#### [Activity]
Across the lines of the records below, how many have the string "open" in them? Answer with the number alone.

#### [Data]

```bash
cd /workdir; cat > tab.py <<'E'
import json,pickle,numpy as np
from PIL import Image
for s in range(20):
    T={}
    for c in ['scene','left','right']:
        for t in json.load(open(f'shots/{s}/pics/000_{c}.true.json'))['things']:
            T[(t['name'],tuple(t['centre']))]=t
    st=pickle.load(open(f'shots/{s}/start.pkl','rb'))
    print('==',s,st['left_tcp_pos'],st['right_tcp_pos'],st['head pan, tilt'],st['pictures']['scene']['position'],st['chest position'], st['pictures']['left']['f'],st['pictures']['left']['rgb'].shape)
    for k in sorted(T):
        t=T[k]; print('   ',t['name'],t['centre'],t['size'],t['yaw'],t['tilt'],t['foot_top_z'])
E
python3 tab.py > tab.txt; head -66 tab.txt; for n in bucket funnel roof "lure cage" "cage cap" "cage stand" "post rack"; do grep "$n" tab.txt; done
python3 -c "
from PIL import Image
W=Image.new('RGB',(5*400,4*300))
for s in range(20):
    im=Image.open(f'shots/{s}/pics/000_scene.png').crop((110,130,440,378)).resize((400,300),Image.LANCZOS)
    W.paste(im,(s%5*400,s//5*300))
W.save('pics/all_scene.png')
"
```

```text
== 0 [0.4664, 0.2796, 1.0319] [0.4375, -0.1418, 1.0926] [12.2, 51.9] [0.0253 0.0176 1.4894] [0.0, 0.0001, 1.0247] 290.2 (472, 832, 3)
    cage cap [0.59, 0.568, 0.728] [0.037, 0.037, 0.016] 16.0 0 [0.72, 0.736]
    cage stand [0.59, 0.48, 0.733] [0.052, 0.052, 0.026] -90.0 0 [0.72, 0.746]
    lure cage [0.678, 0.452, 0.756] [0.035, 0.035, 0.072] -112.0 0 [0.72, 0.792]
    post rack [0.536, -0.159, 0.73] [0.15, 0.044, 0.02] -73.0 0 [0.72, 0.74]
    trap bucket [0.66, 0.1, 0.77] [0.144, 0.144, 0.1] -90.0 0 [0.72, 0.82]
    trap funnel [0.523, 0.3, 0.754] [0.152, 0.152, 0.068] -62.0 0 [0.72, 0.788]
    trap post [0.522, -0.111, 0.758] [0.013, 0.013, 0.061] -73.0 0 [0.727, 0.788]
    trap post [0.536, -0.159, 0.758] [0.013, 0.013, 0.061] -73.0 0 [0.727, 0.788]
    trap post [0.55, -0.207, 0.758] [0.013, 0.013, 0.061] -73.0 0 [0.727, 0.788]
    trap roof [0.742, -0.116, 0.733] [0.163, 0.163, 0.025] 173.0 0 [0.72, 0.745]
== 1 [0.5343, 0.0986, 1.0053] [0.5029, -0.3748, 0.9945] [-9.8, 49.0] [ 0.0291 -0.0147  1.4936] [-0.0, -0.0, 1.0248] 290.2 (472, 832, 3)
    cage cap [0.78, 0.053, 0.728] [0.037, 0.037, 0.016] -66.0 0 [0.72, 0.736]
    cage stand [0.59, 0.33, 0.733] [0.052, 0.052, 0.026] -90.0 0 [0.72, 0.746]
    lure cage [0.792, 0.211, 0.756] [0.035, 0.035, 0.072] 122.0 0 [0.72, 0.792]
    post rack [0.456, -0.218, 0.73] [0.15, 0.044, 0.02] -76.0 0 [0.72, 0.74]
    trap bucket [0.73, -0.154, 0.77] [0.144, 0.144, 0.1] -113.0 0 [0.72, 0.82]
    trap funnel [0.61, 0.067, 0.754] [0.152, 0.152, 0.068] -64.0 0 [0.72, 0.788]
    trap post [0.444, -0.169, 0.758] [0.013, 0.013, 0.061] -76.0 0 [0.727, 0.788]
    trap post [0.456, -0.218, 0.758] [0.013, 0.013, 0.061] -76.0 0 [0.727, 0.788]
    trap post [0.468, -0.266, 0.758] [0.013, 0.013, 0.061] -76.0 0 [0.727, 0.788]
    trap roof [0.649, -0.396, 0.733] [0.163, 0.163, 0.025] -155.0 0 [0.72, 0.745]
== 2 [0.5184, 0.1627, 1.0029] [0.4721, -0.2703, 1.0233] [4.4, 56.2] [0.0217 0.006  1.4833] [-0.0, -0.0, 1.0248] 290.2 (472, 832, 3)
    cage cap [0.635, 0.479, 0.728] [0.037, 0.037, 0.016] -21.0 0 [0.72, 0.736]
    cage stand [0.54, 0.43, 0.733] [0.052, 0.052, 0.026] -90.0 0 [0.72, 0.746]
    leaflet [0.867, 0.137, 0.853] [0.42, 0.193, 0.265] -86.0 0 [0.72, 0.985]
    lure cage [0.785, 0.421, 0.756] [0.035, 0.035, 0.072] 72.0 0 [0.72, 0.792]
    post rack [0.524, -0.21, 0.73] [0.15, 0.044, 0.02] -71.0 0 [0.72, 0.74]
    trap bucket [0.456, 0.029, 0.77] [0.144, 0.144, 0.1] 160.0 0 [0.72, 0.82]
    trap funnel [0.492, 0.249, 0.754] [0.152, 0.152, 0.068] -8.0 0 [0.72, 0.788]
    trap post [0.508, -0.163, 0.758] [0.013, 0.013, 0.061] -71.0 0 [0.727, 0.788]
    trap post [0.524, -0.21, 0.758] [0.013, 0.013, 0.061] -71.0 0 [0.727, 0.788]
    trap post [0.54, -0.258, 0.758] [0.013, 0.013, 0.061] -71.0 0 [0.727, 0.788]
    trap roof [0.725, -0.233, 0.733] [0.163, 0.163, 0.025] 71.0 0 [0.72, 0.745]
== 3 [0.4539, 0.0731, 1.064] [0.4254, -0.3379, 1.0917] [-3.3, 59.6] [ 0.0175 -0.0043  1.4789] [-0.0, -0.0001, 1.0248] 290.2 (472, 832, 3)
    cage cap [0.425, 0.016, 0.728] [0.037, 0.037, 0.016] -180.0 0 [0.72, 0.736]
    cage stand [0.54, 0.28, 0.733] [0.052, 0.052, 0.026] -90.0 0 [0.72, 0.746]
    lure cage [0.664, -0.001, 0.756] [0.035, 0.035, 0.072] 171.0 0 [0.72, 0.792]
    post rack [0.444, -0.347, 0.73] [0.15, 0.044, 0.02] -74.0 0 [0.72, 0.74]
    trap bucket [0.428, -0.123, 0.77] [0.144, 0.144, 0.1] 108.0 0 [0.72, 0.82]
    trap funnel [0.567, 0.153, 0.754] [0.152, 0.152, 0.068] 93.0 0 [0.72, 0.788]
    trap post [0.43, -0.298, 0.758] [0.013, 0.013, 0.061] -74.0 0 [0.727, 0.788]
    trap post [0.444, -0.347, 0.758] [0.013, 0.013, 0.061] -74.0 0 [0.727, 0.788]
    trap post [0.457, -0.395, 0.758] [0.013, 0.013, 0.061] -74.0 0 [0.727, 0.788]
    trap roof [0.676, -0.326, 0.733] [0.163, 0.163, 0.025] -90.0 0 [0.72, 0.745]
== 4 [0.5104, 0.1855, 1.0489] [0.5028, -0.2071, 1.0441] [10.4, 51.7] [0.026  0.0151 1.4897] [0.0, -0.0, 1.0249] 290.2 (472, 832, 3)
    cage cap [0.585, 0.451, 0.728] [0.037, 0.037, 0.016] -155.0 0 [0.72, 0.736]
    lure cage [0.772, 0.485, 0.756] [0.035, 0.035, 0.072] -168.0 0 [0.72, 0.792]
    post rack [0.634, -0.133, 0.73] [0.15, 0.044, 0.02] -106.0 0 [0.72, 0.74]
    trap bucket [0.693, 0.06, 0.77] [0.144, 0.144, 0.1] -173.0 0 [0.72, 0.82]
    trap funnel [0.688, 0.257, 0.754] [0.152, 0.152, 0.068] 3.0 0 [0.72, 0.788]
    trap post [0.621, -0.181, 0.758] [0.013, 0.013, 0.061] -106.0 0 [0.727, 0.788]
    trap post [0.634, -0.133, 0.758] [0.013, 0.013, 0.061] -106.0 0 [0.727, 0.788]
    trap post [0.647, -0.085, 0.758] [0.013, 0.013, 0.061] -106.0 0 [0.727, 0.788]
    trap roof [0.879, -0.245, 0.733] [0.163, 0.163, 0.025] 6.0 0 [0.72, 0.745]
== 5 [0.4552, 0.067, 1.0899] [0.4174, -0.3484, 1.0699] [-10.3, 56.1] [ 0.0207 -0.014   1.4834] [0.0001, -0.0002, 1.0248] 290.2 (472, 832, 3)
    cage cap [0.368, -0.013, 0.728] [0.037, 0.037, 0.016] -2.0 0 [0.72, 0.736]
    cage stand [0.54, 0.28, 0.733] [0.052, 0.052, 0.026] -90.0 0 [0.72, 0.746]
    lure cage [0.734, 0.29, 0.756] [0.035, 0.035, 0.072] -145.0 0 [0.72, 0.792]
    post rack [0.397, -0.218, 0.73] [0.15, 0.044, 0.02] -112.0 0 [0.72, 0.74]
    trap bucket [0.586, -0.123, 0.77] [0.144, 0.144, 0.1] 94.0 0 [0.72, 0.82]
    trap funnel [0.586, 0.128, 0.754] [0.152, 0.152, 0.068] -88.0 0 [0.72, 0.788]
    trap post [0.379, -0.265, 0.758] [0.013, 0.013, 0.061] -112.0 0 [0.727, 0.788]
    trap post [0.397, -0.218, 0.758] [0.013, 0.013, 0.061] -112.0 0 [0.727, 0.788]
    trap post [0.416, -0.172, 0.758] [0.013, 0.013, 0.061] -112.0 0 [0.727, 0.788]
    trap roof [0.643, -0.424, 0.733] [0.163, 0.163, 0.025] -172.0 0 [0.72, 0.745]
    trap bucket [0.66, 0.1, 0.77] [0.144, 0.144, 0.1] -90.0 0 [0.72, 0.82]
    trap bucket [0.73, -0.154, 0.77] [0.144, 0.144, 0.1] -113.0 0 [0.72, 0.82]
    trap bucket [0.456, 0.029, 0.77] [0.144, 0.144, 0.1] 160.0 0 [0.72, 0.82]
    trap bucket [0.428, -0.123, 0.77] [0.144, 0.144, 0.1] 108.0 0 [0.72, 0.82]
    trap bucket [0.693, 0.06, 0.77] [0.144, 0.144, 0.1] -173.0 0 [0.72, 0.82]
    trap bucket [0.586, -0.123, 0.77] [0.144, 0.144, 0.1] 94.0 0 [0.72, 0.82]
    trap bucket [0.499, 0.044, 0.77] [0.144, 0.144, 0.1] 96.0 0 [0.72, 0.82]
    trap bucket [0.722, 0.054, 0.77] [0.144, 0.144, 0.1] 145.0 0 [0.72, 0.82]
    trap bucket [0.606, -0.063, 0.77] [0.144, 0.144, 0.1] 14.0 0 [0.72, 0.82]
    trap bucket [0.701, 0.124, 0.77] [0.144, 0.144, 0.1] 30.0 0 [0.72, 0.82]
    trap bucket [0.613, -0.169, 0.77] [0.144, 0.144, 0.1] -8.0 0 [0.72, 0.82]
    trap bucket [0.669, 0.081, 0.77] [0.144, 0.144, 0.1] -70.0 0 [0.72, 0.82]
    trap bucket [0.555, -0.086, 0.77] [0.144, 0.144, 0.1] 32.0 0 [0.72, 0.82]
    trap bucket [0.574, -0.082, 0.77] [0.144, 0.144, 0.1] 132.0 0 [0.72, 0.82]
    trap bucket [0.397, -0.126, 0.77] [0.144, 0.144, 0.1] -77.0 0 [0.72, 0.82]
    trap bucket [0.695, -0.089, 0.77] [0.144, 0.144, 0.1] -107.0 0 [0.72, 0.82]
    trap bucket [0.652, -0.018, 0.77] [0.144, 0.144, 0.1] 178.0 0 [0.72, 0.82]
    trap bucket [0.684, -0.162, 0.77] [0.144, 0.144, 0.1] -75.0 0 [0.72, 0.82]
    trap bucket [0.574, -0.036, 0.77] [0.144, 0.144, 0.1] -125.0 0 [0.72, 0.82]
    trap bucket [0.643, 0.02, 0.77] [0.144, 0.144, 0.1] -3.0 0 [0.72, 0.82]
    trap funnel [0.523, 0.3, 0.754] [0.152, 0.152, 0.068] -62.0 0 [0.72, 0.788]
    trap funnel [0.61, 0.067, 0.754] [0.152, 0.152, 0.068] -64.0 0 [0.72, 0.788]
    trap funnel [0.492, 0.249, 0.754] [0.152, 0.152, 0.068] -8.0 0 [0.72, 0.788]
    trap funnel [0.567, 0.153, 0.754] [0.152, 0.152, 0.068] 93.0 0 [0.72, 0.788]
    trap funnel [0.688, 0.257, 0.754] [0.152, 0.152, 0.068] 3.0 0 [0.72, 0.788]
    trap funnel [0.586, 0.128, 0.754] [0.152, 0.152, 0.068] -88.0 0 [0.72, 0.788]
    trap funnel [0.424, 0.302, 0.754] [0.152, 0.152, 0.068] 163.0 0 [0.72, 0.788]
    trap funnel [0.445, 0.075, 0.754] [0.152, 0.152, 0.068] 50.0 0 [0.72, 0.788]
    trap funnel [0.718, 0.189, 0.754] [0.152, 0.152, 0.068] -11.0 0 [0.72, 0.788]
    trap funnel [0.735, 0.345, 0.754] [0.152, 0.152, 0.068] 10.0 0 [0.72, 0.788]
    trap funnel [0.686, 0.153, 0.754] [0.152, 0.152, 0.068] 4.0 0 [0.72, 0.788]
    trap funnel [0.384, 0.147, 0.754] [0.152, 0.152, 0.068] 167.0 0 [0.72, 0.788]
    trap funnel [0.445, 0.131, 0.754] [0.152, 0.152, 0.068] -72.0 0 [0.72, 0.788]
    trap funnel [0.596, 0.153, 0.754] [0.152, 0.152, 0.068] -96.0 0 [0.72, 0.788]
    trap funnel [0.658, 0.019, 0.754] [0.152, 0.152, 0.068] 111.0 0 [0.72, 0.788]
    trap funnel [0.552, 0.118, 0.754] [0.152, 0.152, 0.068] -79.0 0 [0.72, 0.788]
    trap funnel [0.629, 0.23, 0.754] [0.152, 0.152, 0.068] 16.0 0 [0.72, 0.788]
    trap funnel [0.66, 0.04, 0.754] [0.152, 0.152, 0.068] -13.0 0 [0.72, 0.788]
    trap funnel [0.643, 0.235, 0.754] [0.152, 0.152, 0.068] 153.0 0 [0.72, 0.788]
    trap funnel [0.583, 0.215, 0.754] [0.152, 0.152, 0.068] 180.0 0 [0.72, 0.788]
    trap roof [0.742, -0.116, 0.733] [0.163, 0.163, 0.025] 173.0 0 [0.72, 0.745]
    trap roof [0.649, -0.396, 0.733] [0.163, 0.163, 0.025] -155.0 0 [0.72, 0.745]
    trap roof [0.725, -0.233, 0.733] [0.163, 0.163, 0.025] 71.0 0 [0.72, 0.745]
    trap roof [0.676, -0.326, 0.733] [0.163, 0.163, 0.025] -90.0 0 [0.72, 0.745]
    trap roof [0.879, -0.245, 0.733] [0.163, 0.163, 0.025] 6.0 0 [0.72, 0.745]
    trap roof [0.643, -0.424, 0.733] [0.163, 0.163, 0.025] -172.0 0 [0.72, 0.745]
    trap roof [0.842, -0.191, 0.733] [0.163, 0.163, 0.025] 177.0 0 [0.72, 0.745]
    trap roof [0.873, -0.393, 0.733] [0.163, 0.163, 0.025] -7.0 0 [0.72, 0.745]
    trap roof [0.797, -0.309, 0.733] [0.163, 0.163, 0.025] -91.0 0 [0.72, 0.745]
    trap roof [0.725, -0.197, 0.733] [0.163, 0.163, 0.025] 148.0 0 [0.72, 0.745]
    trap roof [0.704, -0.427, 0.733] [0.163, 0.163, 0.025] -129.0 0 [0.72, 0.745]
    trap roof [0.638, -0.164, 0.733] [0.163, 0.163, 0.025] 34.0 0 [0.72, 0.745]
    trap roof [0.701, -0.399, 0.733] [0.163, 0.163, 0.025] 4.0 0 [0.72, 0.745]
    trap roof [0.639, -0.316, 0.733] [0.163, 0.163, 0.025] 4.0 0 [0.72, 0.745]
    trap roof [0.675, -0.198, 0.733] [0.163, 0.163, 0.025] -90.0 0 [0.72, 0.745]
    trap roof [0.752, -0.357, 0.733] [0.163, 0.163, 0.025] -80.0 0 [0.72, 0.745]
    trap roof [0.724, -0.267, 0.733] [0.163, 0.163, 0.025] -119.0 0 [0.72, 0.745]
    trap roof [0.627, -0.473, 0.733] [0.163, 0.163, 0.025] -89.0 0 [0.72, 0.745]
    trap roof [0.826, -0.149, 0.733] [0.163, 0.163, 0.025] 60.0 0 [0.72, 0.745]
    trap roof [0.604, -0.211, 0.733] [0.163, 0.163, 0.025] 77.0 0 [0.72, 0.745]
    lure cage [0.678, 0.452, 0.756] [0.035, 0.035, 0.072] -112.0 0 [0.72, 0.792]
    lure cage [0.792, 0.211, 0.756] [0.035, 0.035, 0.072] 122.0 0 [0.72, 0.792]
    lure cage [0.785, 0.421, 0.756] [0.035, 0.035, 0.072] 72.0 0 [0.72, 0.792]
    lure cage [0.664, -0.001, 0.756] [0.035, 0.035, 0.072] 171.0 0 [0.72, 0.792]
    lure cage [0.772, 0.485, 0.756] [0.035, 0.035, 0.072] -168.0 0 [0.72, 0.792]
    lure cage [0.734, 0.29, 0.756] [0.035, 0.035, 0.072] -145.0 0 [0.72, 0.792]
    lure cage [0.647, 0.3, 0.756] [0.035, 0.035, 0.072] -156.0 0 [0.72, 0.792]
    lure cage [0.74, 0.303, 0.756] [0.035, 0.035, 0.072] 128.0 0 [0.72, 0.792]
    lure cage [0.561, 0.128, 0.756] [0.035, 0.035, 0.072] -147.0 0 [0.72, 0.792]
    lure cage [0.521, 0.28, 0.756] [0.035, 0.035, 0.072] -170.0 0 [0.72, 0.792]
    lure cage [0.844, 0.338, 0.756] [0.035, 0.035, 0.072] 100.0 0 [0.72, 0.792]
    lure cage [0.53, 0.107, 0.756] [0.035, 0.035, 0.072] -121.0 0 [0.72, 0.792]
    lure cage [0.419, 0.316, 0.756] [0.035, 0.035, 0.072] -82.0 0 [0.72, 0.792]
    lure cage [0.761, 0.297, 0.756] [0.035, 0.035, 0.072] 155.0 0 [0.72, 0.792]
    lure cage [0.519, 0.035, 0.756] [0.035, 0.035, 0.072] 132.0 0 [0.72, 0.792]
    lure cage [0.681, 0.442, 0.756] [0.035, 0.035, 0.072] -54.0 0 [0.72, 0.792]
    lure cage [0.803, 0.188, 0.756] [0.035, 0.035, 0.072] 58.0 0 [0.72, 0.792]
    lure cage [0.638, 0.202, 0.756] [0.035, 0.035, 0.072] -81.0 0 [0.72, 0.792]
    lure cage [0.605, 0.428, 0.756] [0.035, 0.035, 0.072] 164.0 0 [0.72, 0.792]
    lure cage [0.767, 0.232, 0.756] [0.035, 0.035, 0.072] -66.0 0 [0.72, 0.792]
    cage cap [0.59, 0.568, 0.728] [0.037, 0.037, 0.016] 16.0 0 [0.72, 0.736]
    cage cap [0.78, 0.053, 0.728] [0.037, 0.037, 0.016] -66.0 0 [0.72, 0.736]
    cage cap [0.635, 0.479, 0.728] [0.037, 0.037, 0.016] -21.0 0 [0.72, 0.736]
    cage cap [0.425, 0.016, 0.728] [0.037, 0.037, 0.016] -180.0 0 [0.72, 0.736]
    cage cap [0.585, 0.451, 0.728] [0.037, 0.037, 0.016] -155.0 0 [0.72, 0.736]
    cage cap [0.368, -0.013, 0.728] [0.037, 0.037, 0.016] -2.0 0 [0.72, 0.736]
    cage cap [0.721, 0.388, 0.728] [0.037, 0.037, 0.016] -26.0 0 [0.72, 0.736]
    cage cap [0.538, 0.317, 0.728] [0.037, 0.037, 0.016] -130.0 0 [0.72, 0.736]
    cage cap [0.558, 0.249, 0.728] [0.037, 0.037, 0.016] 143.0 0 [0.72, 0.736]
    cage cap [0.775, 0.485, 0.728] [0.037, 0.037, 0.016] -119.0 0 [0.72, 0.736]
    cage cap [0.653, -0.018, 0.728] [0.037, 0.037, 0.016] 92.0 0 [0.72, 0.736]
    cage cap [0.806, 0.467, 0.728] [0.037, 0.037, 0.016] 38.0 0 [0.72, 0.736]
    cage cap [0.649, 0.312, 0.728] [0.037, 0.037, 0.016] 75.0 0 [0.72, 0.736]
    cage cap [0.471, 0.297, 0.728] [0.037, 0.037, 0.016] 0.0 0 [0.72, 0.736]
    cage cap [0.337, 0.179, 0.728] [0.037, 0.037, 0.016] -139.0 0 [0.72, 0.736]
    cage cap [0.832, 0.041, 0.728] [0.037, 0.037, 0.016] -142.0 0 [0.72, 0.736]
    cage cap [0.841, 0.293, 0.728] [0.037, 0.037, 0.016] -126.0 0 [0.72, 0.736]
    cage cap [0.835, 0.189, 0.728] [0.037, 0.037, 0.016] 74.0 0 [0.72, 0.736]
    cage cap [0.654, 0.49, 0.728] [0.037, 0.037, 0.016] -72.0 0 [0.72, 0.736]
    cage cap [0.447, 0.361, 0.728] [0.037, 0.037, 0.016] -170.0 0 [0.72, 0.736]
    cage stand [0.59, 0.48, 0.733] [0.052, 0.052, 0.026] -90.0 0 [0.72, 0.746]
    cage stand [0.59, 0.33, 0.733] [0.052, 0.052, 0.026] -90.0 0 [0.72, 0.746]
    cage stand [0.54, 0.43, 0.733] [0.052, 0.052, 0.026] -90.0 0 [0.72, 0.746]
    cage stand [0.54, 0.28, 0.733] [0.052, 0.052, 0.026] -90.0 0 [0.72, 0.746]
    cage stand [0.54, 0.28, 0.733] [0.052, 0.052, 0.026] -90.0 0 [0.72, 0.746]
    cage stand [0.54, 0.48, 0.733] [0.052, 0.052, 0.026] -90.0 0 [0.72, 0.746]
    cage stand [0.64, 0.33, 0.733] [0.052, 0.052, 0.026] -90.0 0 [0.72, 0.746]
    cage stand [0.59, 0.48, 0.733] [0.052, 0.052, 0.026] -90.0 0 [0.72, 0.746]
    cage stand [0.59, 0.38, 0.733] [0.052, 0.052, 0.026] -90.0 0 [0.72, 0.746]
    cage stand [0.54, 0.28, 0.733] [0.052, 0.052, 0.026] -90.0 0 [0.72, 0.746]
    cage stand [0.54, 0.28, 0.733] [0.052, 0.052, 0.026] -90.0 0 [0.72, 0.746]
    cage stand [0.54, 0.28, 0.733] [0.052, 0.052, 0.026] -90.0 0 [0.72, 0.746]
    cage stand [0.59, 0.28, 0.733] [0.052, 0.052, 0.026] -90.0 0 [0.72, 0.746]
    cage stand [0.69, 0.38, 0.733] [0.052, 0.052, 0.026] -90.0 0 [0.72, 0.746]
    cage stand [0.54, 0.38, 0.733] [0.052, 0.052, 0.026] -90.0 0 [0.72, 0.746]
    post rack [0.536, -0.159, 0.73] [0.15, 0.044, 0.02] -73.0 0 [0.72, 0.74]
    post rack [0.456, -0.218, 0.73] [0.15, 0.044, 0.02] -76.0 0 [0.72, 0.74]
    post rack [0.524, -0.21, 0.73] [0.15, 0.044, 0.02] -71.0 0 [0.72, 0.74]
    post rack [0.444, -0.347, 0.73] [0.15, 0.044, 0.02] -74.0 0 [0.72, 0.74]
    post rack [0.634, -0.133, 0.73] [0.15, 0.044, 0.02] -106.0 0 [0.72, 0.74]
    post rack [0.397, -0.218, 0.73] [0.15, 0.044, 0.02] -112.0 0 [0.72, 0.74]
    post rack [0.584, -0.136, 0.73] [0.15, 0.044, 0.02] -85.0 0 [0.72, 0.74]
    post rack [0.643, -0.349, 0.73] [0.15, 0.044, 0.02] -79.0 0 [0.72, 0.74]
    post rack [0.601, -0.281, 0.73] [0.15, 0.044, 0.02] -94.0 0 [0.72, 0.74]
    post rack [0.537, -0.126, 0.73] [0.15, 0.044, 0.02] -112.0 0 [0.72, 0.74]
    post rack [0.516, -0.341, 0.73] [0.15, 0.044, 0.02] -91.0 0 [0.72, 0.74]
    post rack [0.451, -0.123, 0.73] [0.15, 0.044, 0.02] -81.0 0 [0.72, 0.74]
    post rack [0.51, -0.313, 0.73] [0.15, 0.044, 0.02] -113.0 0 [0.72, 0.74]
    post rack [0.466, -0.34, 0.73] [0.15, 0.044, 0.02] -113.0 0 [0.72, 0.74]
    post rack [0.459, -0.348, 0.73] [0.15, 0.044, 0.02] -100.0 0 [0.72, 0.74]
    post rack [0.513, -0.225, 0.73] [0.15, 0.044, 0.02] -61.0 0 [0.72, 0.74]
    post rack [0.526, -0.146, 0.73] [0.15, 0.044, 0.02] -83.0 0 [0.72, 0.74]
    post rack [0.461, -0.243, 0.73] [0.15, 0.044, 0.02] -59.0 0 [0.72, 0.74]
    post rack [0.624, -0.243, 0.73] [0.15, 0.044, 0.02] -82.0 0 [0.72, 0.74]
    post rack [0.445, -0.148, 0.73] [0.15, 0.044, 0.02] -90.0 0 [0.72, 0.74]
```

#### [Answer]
3